A Piece About…Shopping?

Kristina Skovby

September 20-24th 2010 6:30pm every day

A Piece About…Shopping? is a performance by Kristina Skovby which explores the ordinary  repetition of life, and conversely, the continuous challenges that individualize and energize the human experience. This tale is of a woman’s  initially habitual visit to the mall, and the  anomalous turn it takes when she meets with a stubborn shopping cart. The unexpected shift in the nature of this expedition invites a series of obstacles, success’s and failures.

Kristina Skovby is a performance artist from Denmark. She is a former student of the Martha Graham School, where she studied repertory with Pearl Lang. Her own work has previously been presented at Triskelion Arts Aldous Theater (Brooklyn), Gowanus Arts Building (Brooklyn), The Brecht Forum (New York City), The Martha Graham Center (New York City), The Merce Cunningham Studio (New York City) and in Spinvox Street Events in New York City and San Francisco. Skovby was recently involved in a production by InOktober at Here Arts Center (New York City), and is currently working with Nu Dance Theater in a site specific performance for the Botanical Garden on East 6th St in New York City.

October

All Intellectual Animals

are Dangerous

Yeon Jin Kim

Curator: Joel Carreiro

October 7-29th 2010

All Intellectual Animals are Dangerous is a multi-media installation offering the viewer a more intimate experience than usually found with public art projects. The windows of the gallery will be whited-out except for several small apertures, which will reveal various room interiors constructed out of paper and graphite, depicting an array of characters and events. Like Hitchcock`s Rear Window, each opening will give the audience a glimpse into different lives, however in All Intellectual Animals are Dangerous some rooms are inhabited by animals, some by people and one by an enormous spider. They are all presided over by a giant “Alice in Wonderland” –like character. Several of the interiors are small and present intimate, three–dimensional static tableau, and in a scale jump, two of them open onto larger spaces with narrative video projections, which are made by filming paper and graphite models. Passers-by may experience the piece as a cross between the viewing holes cut in a construction wall and the window displays on Fifth Avenue at Christmas time. On the busy streets of mid-town, this piece provides a voyeuristic experience of a fantastic realm populated by unusual and anthropomorphic creatures, all governed by a dream logic.
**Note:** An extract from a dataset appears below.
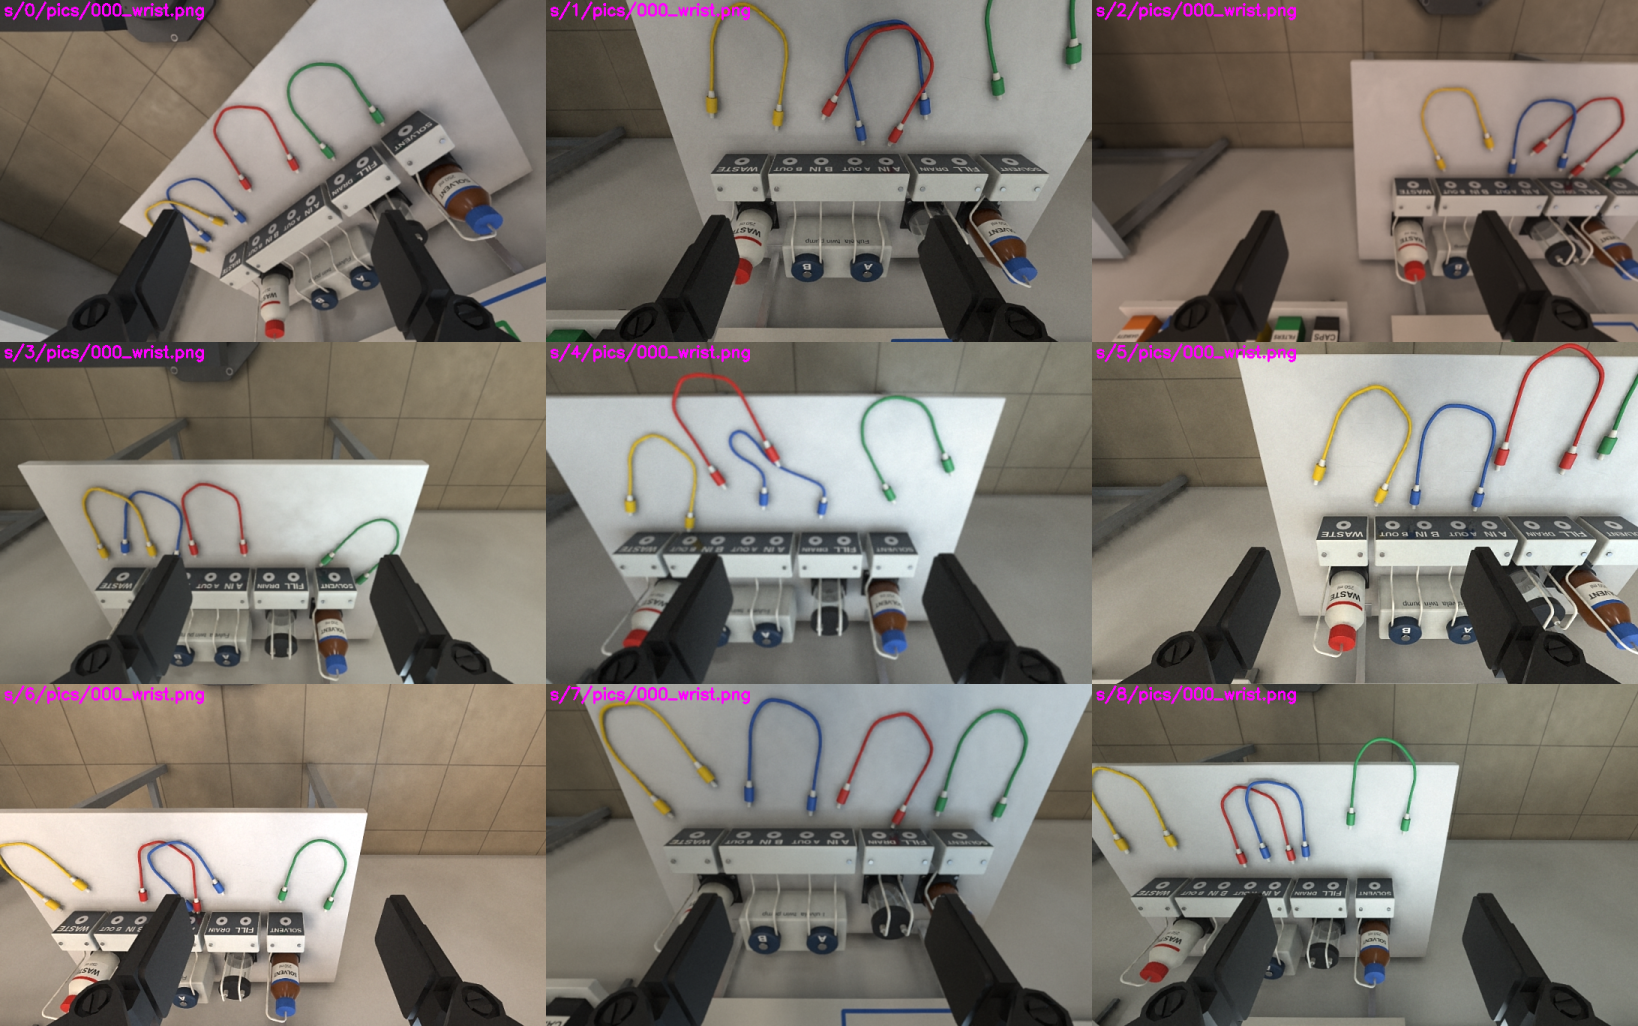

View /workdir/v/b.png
Yeon Jin Kim was born in Seoul, Korea, receiving her BFA from Seoul National University and MFA from Hunter College. She has shown work at the Islip Art Museum (Long Island), the Anne Street Gallery (Newburgh NY), the Storefront Artists Project (Pittsfield, MA), the Catskill Art Society, and Times Square Gallery (New York City). Kim’s videos have been screened in Seoul, Egypt, Germany and New York City. She has recently completed residencies at Yaddo (Saratoga Springs NY), the Saltonstall Foundation (Ithaca NY), BRIC/BCAT (Brooklyn) and the Islip Art Museum. Kim is a recipient of awards from both the Tony Smith Fund and the Ahl Foundation, and is currently an artist in residence at Henry Street Settlement. She teaches at the Ashcan Studio in Manhattan.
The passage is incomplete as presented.